I also had the opportunity to observe arthopod collection in the slum of Kibera, which basically involved following around a guy with a ghostbusters-type backpack vacuum cleaner mosquito catcher through the narrow streets and open sewers and into people's homes. The demographic surveillance they are doing in Kibera is equivalent to the study in the rural area near Kisumu, except it is about as urban as you can get. The part of Kibera that we were in is predominantly Luo, so they speak Dholuo, which is just like being in the field out here so it was quite an interesting contrast. The houses we went into were filled with a lot more stuff than I had imagined would be the case, but it made me realize that the difference between rural poverty and slum poverty, in a certain sense, is that by moving to a slum you have the potential for electricity sometimes, and to own a TV and furniture with cushions, and have a water tap nearby, and what you give up is a relatively clean environment and the ability to grow food to eat. Obviously that is a simplistic description of a very complex social phenomenon but it expresses my first impression, I guess.

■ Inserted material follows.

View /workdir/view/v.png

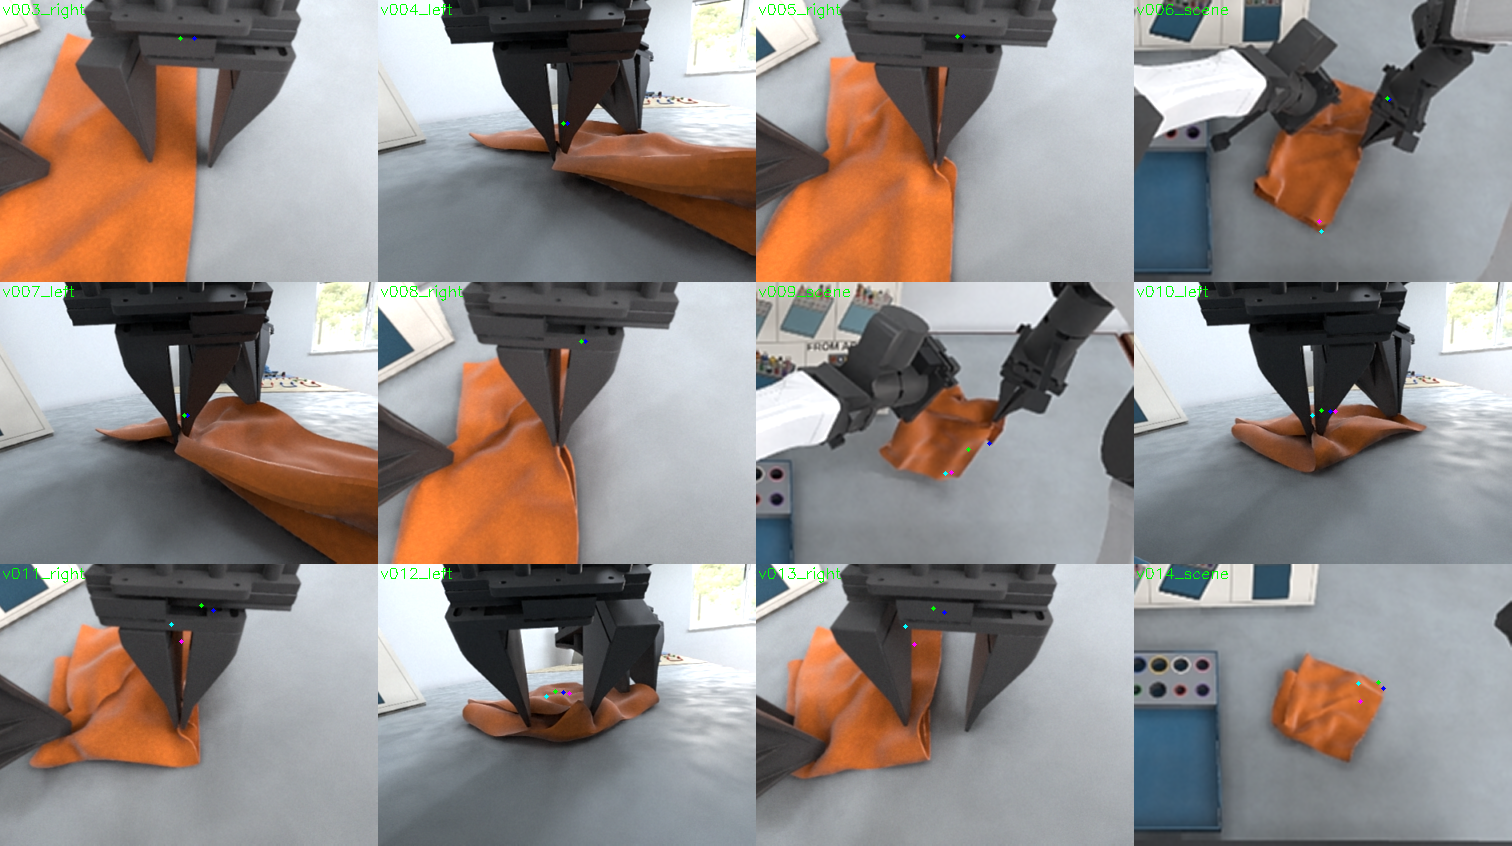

But the primary reason that I am so busy, besides everyone freaking out about getting stuff done by the end of the year, is that we have some very important visitors next week and I have to do a presentation on ADSARS to try to convince them to collaborate with us. While in Nairobi, I also got to meet with our newly appointed head of Zoonoses at CDC Kenya (previously lab director), and he is awesome, and he loves ADSARS, and he has a ton of suggestions and can convince the lab people that this is a priority so that maybe we can actually get some lab tests to happen…and also next week when he's in Kisumu will find time to talk to me about my life plans and potentially making things happen in order for me to not just abandon this project while it's just getting going. So we'll see! But anyway, in addition to the important people, I'm supposed to be in Bondo for the third and final stage of the participatory epidemiology study Sunday through Thursday, plus Darryn and his ex-boss Sarah will be around and I'm submitting abstracts/papers for conferences, and writing about ADSARS for CDC's Global Disease Detection yearly newsletter by Monday! I'm also going to travel back to Nairobi with the whole group of visitors December 14 - 17 which is practically tomorrow, and then it probably wouldn't make sense for me to come back to Kisumu just for the weekend before flying to the US on December 22 so basically that means I'm leaving practically tomorrow. DOES TIME EVEN MAKE SENSE?

But it is just as important for me to mention that I ate Lebanese food in Nairobi and it was basically the best EVER EVER EVER and I ate at least 4 platefuls and then had leftovers for breakfast and why can't Kenyan food be more like Lebanese food?